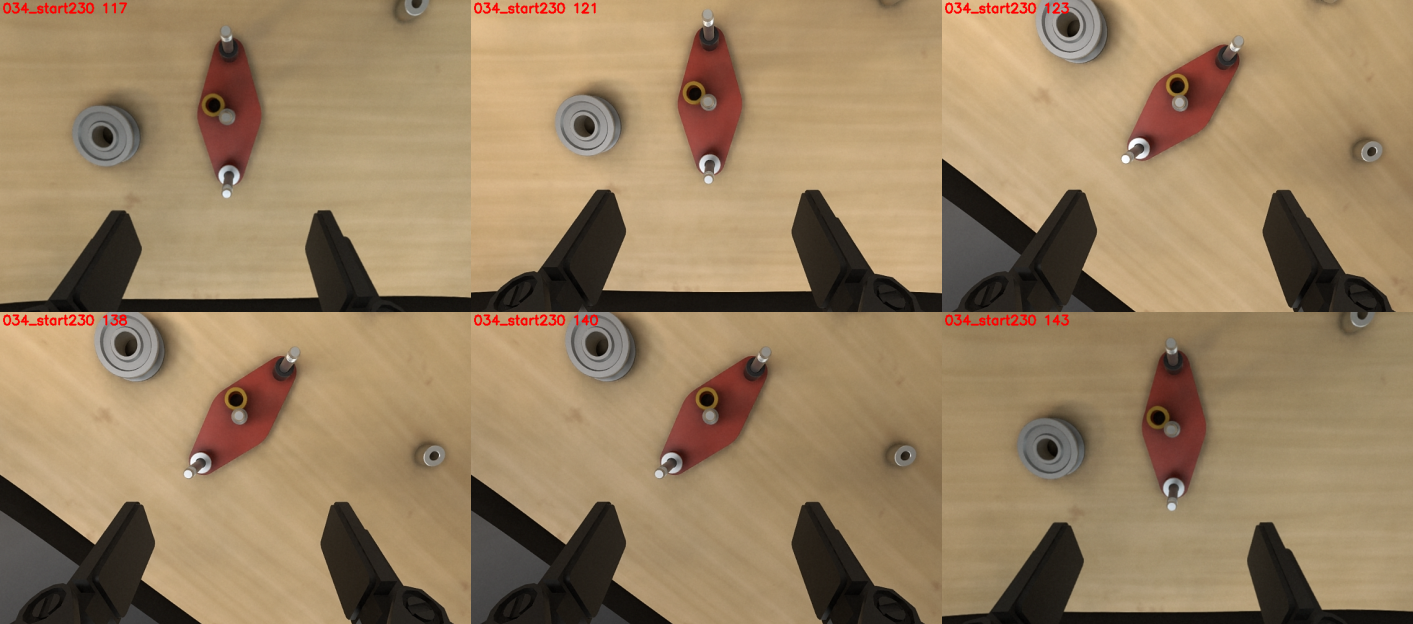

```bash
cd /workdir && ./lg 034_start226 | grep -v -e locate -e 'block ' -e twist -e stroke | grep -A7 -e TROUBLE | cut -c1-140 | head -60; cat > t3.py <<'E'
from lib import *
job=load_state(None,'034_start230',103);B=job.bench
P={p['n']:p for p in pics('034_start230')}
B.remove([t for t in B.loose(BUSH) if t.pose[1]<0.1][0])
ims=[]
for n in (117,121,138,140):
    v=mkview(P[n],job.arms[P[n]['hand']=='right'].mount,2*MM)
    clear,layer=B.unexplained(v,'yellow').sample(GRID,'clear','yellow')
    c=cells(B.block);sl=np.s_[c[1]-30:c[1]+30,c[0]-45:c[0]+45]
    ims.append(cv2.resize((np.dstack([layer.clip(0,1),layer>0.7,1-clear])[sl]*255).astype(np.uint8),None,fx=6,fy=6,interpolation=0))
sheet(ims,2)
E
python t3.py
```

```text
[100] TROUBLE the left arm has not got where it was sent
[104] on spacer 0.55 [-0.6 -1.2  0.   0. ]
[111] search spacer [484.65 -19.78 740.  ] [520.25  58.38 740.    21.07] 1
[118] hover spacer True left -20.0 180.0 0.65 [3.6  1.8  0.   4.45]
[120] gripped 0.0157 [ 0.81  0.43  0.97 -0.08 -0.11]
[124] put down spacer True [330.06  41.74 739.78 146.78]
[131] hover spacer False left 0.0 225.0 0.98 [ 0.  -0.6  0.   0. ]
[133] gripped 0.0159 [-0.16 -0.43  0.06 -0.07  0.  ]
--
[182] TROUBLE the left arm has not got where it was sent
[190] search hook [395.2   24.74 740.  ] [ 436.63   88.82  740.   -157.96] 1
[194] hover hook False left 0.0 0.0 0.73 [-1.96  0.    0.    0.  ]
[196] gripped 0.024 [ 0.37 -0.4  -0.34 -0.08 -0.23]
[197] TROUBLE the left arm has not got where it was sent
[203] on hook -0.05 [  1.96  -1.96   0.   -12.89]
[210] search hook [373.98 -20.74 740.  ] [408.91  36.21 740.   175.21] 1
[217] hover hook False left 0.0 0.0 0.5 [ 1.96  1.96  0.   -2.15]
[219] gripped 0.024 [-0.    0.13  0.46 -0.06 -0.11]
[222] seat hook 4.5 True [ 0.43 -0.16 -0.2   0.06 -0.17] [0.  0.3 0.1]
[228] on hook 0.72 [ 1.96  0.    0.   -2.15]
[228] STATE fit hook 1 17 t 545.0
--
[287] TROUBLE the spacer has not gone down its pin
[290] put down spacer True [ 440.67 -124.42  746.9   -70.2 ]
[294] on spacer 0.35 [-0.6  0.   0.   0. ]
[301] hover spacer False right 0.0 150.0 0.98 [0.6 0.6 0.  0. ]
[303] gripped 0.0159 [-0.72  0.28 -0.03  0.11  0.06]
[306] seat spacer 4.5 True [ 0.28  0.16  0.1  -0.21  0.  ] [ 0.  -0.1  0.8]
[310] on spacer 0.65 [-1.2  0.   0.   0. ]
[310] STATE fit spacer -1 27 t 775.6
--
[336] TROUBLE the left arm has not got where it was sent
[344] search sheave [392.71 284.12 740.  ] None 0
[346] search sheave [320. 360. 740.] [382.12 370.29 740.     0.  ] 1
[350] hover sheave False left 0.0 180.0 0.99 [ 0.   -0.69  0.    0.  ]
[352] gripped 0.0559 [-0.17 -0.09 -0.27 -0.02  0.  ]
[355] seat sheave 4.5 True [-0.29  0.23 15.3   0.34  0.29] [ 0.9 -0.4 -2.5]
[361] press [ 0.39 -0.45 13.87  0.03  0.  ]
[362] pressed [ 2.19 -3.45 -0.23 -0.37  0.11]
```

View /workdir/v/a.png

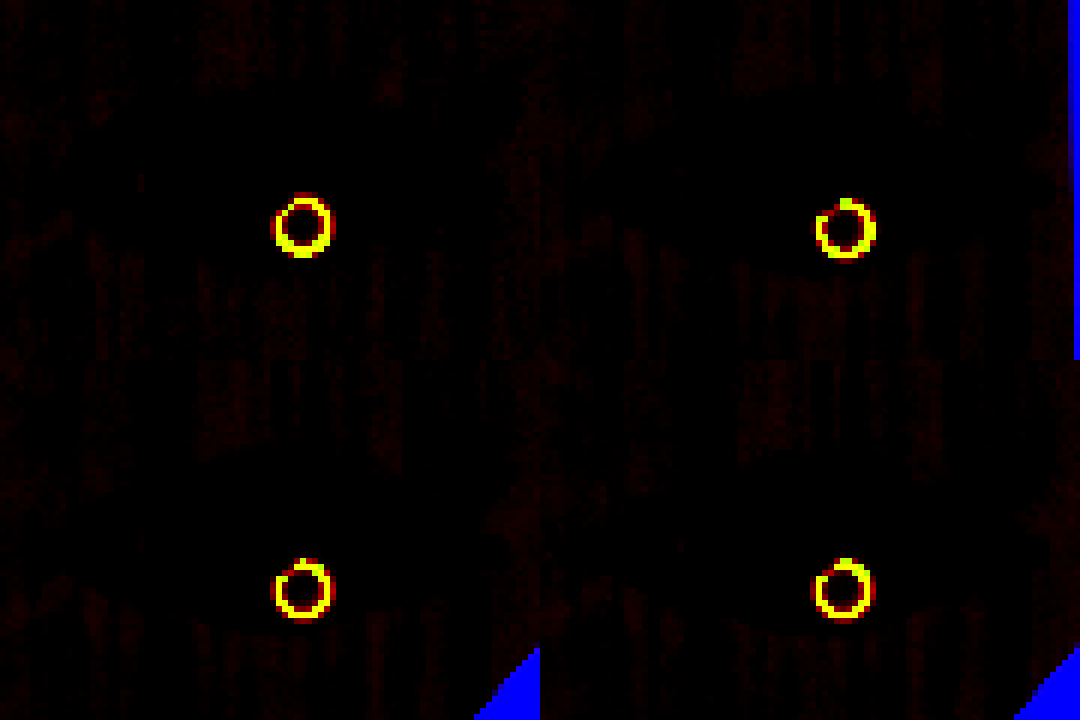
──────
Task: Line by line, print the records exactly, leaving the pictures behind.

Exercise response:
```bash
cd /workdir && ./lg 034_start226 | grep -v -e locate -e 'block ' -e twist -e stroke | grep -A7 -e TROUBLE | cut -c1-140 | head -60; cat > t3.py <<'E'
from lib import *
job=load_state(None,'034_start230',103);B=job.bench
P={p['n']:p for p in pics('034_start230')}
B.remove([t for t in B.loose(BUSH) if t.pose[1]<0.1][0])
ims=[]
for n in (117,121,138,140):
    v=mkview(P[n],job.arms[P[n]['hand']=='right'].mount,2*MM)
    clear,layer=B.unexplained(v,'yellow').sample(GRID,'clear','yellow')
    c=cells(B.block);sl=np.s_[c[1]-30:c[1]+30,c[0]-45:c[0]+45]
    ims.append(cv2.resize((np.dstack([layer.clip(0,1),layer>0.7,1-clear])[sl]*255).astype(np.uint8),None,fx=6,fy=6,interpolation=0))
sheet(ims,2)
E
python t3.py
```

```text
[100] TROUBLE the left arm has not got where it was sent
[104] on spacer 0.55 [-0.6 -1.2  0.   0. ]
[111] search spacer [484.65 -19.78 740.  ] [520.25  58.38 740.    21.07] 1
[118] hover spacer True left -20.0 180.0 0.65 [3.6  1.8  0.   4.45]
[120] gripped 0.0157 [ 0.81  0.43  0.97 -0.08 -0.11]
[124] put down spacer True [330.06  41.74 739.78 146.78]
[131] hover spacer False left 0.0 225.0 0.98 [ 0.  -0.6  0.   0. ]
[133] gripped 0.0159 [-0.16 -0.43  0.06 -0.07  0.  ]
--
[182] TROUBLE the left arm has not got where it was sent
[190] search hook [395.2   24.74 740.  ] [ 436.63   88.82  740.   -157.96] 1
[194] hover hook False left 0.0 0.0 0.73 [-1.96  0.    0.    0.  ]
[196] gripped 0.024 [ 0.37 -0.4  -0.34 -0.08 -0.23]
[197] TROUBLE the left arm has not got where it was sent
[203] on hook -0.05 [  1.96  -1.96   0.   -12.89]
[210] search hook [373.98 -20.74 740.  ] [408.91  36.21 740.   175.21] 1
[217] hover hook False left 0.0 0.0 0.5 [ 1.96  1.96  0.   -2.15]
[219] gripped 0.024 [-0.    0.13  0.46 -0.06 -0.11]
[222] seat hook 4.5 True [ 0.43 -0.16 -0.2   0.06 -0.17] [0.  0.3 0.1]
[228] on hook 0.72 [ 1.96  0.    0.   -2.15]
[228] STATE fit hook 1 17 t 545.0
--
[287] TROUBLE the spacer has not gone down its pin
[290] put down spacer True [ 440.67 -124.42  746.9   -70.2 ]
[294] on spacer 0.35 [-0.6  0.   0.   0. ]
[301] hover spacer False right 0.0 150.0 0.98 [0.6 0.6 0.  0. ]
[303] gripped 0.0159 [-0.72  0.28 -0.03  0.11  0.06]
[306] seat spacer 4.5 True [ 0.28  0.16  0.1  -0.21  0.  ] [ 0.  -0.1  0.8]
[310] on spacer 0.65 [-1.2  0.   0.   0. ]
[310] STATE fit spacer -1 27 t 775.6
--
[336] TROUBLE the left arm has not got where it was sent
[344] search sheave [392.71 284.12 740.  ] None 0
[346] search sheave [320. 360. 740.] [382.12 370.29 740.     0.  ] 1
[350] hover sheave False left 0.0 180.0 0.99 [ 0.   -0.69  0.    0.  ]
[352] gripped 0.0559 [-0.17 -0.09 -0.27 -0.02  0.  ]
[355] seat sheave 4.5 True [-0.29  0.23 15.3   0.34  0.29] [ 0.9 -0.4 -2.5]
[361] press [ 0.39 -0.45 13.87  0.03  0.  ]
[362] pressed [ 2.19 -3.45 -0.23 -0.37  0.11]
```

View /workdir/v/a.png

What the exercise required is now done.